How to Load Your Google Analytics Dataset Into Snowflake

By Hiresh Roy

Google Analytics is used to monitor website performance and gather important visitor data. If you’re reading this blog, you’re probably looking for a quick, easy-to-maintain, and low-cost method for moving data from Google Analytics into the Snowflake Data Cloud. 

If that’s you, you’re in the right place! 

In this blog, we will extract Google Analytics data in a very cost-effective way without writing any piece of code. We will build a data pipeline using AWS App Flow native connectors for Google Analytics and Snowflake Connect as source and destination respectively. Once the data is loaded, we will verify it using Snowflake queries.

A screenshot showing how the overall approach to load google analytics data into Snowflake looks
Figure-1: Overall Approach to Load Google Analytics Data Into Snowflake

Step 1: Enable Google Analytics API

The first step in moving your Google Analytics data is to access the analytics data. Google Analytics data can be accessed in the same way that every other Google API is, you just need to leverage the Google API console to manage applications and access Google Analytics data. 
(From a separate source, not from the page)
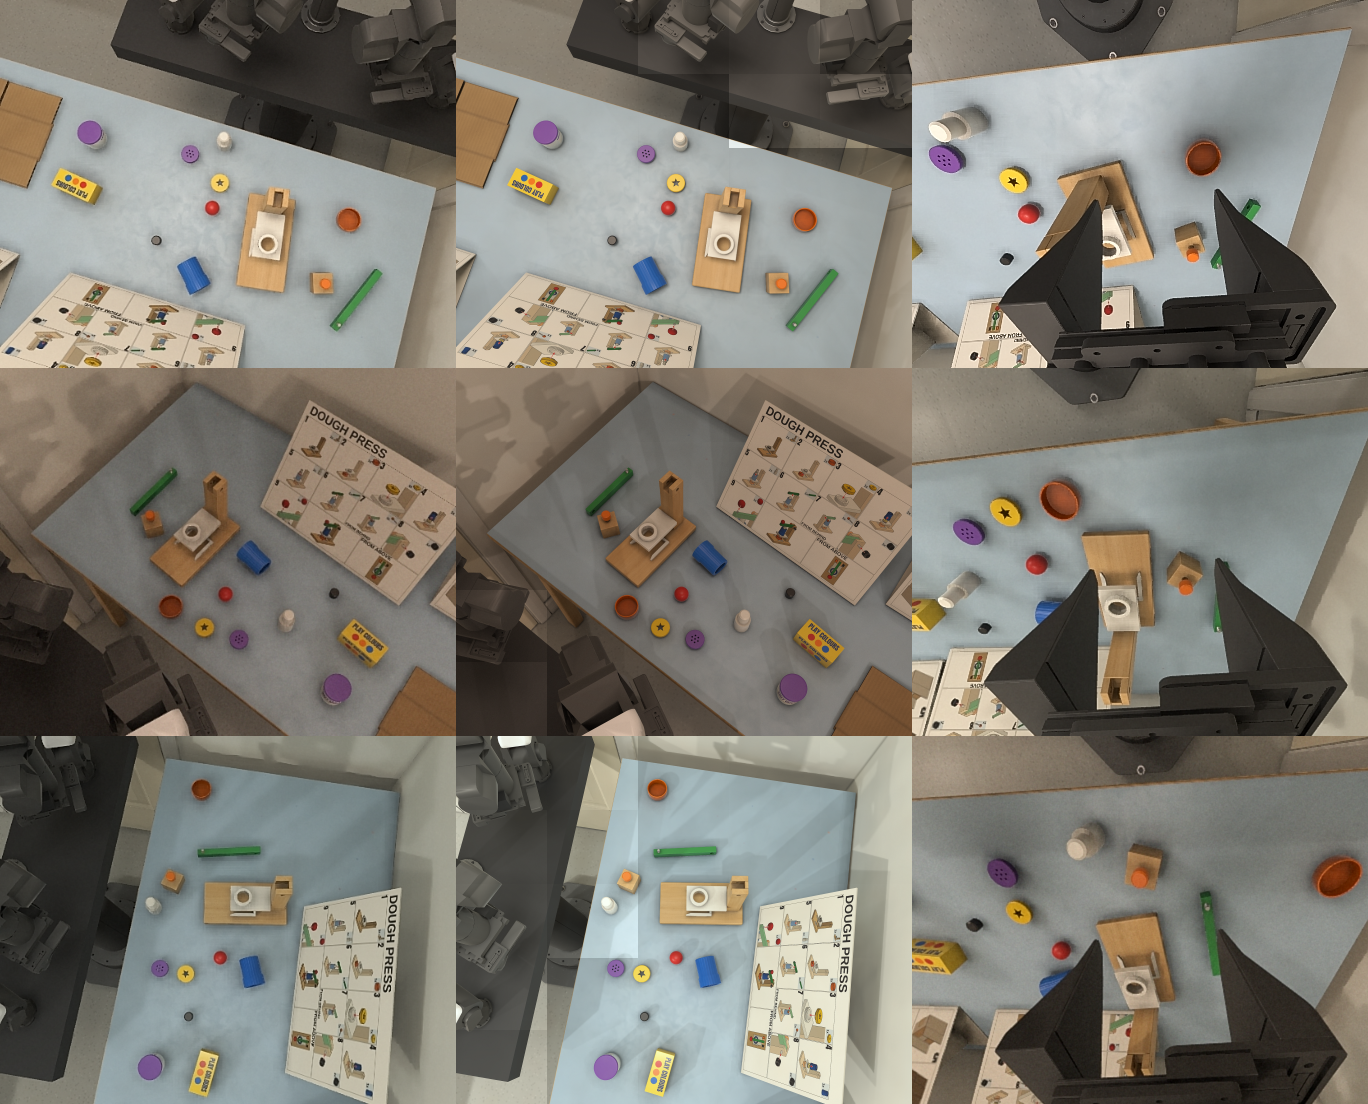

To do this,  go to your Google API console and create a new project by giving the project a name. While creating your new project, you can associate your project with an organization. 

A screenshot showing how to Create a New Project in Google Developer Console
Figure-2: Create a New Project in Google Developer Console

On successful creation of your project within the Google API Console, a unique project ID is generated as shown in Figure-3. All your billing for individual services and API rate limits will be controlled and managed within this project context.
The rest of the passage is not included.